When I was at Apple, I worked on the team that launched iOS 9, 10 and 11. There were amazing new emojis and new ways to message. I also worked on the team managing comms for the Apple versus the FBI case where Apple was taking a stand around privacy. Working on privacy narratives has also been a highlight of my career. It’s really challenging work and often means showing not just talking about a change, but I really enjoy it because it’s critical to everyone and every big company.
What are the skills that are most important for someone to succeed in Communications?
You have to be a strong writer! Strategic communications writing weaves in an analysis so that you're actually providing new information for stakeholders. In as few words as possible, you want to share that information and why it matters to them.
You also need to be a jack-of-all-trades. I value people who stay nimble and scrappy – no matter what level. Relationships are very important – treating people with respect trumps everything and is part of that relationship building.
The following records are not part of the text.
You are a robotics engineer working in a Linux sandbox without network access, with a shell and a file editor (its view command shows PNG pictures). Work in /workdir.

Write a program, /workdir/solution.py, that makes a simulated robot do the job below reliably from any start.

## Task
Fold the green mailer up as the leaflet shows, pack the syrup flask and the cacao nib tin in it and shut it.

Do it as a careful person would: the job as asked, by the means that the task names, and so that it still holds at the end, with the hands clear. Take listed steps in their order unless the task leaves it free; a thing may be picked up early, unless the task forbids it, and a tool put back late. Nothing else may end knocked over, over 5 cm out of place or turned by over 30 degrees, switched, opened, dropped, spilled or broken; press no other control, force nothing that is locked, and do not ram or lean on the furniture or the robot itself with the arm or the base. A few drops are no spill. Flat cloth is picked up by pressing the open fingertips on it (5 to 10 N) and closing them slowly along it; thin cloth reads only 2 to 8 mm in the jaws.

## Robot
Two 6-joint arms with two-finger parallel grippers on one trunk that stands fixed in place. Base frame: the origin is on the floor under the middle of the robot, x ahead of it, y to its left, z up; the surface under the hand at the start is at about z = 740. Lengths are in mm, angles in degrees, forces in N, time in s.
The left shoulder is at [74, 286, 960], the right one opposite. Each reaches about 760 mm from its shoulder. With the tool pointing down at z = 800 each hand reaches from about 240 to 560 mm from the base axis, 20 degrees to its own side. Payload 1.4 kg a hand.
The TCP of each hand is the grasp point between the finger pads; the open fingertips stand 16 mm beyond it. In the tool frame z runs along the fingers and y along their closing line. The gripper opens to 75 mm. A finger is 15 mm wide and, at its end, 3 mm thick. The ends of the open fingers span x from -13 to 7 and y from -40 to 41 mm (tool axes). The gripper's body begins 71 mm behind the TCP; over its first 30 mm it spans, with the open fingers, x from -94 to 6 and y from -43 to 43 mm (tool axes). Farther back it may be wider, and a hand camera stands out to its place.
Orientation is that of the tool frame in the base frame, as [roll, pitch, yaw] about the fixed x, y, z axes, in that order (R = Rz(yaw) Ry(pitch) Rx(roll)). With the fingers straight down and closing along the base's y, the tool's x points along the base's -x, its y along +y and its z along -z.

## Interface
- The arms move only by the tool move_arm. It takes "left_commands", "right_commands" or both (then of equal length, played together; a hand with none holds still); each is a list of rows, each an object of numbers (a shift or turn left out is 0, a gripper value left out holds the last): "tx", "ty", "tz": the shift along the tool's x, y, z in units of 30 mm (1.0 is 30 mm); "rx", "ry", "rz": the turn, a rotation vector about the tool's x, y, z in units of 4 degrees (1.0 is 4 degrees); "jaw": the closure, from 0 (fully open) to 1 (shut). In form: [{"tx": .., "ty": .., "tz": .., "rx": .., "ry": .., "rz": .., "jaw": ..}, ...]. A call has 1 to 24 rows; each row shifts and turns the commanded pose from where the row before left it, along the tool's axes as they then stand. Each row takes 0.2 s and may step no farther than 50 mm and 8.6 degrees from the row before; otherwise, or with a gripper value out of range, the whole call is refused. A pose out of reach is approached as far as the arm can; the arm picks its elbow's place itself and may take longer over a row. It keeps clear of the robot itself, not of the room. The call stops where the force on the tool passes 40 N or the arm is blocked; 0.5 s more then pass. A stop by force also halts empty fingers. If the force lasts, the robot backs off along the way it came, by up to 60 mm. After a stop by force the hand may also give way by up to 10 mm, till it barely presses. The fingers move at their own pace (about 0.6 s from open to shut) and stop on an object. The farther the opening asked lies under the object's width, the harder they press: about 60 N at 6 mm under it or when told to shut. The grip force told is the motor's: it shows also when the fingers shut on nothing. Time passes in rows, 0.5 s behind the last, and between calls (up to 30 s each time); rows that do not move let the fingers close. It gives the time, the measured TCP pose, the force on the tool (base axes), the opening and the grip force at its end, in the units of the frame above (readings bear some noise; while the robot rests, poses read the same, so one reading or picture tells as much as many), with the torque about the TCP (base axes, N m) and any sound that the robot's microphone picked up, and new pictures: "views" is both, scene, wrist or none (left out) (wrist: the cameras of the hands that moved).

In those critical moments when you're doing the big decision making, there are so many factors that are out of our control in the world of communications. A prior boss once told me that all we do all day long is to work to control the things that are out of our control. Gut instinct is really important. You're also doing so much traffic control because you're working to communicate wisely, strategic and timely.
Most importantly, you need to be able to have hard conversations and say things that might not be popular, but that's the only way you can actually be strategic and prepare your leadership for the crisis moments. I always look to poke holes so that I can shape the best narrative.
How do you continue learning about the field of Internal Communications?
Because communication is so fundamental to who we are as people, I appreciate learning about relationships. Lately, I’ve been listening to a lot of podcasts on these topics. Glennon Doyle’s “We Can Do Hard Things'' is my favorite. I actually just posted an appreciation message to this effect on LinkedIn, because more and more I feel like these topics have relevance in both personal and professional worlds. Glennon recently had Brene Brown on the show and they were talking about change, which is a huge focus of internal communications whether it's a re-org or a shift in priorities.
I also stay updated on the news with NPR One and The Daily from The New York Times. It’s important to stay informed in the work we lead and I love the hands-free aspect of apps and podcasts.
Last but not least, I just joined Chief, the women’s network. I’m excited and honored to be invited to join this robust community of female leaders. I’m really looking forward to learning from all of the great women in this group.